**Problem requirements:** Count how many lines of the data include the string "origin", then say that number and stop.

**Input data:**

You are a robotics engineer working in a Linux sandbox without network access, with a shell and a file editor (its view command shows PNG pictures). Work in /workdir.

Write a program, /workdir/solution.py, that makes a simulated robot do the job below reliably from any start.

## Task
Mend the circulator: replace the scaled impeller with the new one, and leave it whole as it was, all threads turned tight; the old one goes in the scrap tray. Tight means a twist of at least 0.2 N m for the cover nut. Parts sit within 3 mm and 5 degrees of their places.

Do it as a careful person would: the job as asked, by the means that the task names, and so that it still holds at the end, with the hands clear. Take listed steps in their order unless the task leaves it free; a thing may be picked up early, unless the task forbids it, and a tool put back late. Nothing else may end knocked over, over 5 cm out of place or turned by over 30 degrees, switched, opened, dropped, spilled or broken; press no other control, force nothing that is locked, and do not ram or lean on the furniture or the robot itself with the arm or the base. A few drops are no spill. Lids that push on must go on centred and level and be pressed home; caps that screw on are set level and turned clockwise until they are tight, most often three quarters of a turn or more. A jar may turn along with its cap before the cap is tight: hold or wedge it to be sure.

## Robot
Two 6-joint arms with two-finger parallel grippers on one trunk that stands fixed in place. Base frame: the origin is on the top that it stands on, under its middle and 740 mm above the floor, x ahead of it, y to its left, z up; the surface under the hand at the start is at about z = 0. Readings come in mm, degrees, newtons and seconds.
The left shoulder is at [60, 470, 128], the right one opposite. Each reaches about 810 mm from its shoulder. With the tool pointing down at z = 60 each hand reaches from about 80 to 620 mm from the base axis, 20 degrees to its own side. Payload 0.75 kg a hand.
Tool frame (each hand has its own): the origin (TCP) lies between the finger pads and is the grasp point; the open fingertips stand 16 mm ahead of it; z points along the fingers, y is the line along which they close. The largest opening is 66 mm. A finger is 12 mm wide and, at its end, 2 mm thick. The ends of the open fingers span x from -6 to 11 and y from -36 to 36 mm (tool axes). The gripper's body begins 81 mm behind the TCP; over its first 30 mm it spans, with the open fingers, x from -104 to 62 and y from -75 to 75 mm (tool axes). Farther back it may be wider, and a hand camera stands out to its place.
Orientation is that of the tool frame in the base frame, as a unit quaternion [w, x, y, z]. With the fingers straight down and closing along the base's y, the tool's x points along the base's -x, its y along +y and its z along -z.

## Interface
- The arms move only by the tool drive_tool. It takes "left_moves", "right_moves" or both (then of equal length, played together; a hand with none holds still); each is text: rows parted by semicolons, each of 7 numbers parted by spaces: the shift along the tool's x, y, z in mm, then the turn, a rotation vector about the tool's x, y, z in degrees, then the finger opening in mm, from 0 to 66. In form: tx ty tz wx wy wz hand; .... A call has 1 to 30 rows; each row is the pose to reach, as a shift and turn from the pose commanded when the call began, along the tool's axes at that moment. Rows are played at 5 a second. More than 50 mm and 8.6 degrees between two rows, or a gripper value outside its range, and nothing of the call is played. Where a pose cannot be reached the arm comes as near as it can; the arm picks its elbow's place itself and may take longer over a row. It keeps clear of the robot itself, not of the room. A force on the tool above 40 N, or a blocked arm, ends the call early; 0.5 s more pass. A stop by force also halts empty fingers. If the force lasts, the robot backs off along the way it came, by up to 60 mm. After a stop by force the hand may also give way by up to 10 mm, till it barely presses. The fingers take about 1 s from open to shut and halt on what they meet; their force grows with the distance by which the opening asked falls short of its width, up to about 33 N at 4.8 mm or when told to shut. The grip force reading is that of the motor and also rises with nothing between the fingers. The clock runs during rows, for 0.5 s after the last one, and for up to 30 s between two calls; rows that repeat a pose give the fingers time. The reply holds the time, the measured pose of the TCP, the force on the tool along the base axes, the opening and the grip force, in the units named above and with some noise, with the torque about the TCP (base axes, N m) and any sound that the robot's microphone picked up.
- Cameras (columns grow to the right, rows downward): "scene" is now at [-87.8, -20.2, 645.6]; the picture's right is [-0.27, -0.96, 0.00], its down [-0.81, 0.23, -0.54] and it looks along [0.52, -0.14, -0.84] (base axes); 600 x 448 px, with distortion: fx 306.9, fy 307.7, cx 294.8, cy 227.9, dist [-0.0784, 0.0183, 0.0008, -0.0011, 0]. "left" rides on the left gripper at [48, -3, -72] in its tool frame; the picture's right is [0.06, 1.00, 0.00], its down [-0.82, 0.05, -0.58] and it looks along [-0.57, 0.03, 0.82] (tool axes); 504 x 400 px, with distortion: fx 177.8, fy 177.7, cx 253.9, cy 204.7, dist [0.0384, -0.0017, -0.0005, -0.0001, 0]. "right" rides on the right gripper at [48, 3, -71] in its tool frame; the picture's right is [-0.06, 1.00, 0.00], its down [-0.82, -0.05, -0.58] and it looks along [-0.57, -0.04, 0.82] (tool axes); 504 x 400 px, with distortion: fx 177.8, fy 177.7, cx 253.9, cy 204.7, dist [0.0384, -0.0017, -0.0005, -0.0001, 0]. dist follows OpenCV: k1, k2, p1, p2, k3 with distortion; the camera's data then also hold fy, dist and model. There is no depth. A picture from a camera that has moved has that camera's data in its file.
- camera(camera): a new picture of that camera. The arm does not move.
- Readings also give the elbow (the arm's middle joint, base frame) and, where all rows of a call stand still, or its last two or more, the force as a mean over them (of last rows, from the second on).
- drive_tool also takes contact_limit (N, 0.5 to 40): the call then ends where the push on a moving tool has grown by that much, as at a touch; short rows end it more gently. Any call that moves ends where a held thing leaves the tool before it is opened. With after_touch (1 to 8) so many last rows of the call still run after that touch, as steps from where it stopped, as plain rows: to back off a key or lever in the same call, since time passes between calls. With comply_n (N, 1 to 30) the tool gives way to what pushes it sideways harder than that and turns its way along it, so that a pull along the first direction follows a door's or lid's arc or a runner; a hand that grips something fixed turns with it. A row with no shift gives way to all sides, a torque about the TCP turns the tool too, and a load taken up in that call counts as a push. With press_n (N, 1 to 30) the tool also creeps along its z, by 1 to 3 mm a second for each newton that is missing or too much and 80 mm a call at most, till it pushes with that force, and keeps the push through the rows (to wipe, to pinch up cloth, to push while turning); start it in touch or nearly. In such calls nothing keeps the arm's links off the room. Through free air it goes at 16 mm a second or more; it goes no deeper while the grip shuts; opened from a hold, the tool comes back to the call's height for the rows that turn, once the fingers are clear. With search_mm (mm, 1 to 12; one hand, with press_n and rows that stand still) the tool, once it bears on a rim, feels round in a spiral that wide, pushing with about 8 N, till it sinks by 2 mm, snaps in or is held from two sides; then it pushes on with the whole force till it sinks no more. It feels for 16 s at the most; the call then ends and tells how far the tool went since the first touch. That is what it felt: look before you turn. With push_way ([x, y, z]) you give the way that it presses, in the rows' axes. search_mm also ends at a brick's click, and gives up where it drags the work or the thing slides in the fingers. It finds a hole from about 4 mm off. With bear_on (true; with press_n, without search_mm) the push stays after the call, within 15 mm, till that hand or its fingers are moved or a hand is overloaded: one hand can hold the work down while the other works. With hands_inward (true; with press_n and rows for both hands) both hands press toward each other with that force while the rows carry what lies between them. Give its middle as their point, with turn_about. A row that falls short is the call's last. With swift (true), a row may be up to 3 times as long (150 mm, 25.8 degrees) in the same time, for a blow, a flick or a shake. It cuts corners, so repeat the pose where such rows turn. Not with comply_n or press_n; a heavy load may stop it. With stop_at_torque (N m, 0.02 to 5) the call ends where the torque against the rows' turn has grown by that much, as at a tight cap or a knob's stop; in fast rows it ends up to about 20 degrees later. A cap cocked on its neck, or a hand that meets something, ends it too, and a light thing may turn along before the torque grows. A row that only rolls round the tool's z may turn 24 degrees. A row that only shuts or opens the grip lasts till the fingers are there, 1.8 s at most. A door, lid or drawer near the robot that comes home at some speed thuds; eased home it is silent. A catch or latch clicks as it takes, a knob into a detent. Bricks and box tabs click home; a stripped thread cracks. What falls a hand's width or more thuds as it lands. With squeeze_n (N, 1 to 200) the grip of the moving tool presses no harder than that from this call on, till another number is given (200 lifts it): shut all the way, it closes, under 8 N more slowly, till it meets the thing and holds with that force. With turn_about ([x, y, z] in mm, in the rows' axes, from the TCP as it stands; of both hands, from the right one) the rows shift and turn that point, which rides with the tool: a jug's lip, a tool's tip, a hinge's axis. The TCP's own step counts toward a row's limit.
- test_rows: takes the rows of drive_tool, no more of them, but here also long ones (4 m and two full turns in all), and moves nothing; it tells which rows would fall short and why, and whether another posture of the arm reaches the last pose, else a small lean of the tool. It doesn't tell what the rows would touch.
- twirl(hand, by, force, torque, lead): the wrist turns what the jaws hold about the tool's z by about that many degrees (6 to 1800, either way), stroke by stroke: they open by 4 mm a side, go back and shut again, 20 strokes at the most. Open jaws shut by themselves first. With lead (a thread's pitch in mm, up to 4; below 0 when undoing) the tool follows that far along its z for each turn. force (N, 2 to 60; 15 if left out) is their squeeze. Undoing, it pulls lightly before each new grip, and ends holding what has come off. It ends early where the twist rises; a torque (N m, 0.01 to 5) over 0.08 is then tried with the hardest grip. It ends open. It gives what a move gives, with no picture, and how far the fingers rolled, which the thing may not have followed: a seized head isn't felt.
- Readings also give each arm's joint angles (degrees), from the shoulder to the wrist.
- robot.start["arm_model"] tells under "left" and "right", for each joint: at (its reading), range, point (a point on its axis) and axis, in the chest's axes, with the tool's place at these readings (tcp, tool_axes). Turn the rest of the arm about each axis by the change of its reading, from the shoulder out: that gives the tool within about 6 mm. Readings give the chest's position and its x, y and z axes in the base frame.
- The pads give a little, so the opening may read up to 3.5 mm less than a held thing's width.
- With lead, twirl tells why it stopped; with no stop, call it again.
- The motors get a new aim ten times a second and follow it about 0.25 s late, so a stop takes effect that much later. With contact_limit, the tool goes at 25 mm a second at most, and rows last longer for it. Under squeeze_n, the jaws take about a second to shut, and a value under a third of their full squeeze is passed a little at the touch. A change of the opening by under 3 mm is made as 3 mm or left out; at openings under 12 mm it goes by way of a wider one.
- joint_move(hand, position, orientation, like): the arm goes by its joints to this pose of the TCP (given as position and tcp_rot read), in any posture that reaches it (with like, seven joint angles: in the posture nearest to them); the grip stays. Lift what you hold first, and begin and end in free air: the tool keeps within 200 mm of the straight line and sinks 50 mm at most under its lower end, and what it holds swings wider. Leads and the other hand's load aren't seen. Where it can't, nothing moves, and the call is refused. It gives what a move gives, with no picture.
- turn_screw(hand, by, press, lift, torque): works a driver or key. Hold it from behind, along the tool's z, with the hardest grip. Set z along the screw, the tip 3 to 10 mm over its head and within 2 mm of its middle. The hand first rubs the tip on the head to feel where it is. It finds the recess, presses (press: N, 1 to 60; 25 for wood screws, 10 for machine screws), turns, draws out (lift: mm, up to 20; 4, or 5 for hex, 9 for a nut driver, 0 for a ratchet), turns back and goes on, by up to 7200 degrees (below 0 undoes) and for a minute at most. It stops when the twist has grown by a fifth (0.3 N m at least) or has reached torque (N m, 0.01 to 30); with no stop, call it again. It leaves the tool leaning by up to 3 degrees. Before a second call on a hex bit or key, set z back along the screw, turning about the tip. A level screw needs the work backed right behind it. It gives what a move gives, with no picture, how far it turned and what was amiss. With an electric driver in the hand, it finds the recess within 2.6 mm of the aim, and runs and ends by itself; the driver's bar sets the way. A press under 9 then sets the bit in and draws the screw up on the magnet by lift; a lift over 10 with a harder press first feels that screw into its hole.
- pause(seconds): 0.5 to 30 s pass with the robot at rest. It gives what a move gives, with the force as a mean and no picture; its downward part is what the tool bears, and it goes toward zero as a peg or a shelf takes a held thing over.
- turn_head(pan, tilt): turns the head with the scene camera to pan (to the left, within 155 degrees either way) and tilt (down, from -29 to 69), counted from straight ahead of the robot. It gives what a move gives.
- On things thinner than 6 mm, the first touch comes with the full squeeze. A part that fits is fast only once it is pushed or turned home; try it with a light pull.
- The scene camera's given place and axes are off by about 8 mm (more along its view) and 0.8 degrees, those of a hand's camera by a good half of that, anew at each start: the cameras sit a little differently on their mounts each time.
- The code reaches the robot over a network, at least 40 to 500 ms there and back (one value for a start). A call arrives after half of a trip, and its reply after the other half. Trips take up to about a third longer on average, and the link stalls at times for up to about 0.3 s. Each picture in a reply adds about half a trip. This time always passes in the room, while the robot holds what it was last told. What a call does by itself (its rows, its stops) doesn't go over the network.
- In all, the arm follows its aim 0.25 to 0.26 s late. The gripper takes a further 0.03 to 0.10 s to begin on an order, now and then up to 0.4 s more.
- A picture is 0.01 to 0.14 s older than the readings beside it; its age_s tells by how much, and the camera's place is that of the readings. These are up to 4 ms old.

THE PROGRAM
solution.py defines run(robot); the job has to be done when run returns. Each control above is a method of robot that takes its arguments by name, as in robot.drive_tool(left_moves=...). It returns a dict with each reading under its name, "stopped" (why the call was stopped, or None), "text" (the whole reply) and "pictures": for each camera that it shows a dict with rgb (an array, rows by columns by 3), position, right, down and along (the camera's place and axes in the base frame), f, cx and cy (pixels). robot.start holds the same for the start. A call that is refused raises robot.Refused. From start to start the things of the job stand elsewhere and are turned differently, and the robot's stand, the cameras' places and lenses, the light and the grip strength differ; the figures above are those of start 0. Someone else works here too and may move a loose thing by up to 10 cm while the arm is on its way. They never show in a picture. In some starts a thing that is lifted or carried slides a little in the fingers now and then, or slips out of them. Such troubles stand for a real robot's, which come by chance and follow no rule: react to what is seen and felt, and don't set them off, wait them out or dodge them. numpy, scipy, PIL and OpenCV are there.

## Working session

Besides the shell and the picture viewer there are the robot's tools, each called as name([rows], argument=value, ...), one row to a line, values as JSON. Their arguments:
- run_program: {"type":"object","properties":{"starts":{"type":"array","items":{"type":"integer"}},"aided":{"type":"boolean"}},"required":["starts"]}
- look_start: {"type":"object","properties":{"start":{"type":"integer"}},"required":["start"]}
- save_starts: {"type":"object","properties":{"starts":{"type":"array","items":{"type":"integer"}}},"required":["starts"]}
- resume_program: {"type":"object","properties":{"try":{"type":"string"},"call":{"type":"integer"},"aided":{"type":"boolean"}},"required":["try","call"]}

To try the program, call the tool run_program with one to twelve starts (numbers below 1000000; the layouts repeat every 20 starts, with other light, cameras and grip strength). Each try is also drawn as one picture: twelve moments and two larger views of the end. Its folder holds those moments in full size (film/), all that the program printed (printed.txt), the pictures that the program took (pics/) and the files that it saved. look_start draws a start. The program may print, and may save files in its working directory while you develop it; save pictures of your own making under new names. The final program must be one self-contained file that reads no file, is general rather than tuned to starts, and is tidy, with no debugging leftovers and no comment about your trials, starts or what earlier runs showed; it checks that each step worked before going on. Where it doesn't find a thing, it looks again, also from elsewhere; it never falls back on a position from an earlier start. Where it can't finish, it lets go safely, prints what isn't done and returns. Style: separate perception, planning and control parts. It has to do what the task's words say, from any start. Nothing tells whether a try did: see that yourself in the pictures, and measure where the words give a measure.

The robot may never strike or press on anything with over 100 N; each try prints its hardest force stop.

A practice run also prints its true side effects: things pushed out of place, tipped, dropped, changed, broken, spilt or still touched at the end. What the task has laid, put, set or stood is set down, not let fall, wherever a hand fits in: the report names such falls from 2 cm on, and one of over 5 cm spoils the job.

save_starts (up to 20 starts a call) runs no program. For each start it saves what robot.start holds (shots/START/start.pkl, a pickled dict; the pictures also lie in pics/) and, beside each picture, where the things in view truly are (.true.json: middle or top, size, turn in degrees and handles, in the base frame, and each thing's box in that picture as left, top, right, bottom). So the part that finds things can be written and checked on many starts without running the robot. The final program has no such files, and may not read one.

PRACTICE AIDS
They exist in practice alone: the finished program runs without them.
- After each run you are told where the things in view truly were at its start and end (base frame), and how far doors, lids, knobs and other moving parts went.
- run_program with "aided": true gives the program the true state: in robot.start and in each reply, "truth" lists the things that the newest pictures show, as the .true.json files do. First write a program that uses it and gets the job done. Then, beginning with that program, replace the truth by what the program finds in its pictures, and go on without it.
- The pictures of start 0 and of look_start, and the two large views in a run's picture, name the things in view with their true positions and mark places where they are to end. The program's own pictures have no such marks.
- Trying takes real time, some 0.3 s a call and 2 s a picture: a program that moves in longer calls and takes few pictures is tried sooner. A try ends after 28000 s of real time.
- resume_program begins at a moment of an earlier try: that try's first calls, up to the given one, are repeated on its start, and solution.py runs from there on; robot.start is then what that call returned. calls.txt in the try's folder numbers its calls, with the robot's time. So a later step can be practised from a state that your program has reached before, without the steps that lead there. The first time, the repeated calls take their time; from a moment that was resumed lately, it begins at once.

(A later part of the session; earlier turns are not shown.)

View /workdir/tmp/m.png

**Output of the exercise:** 2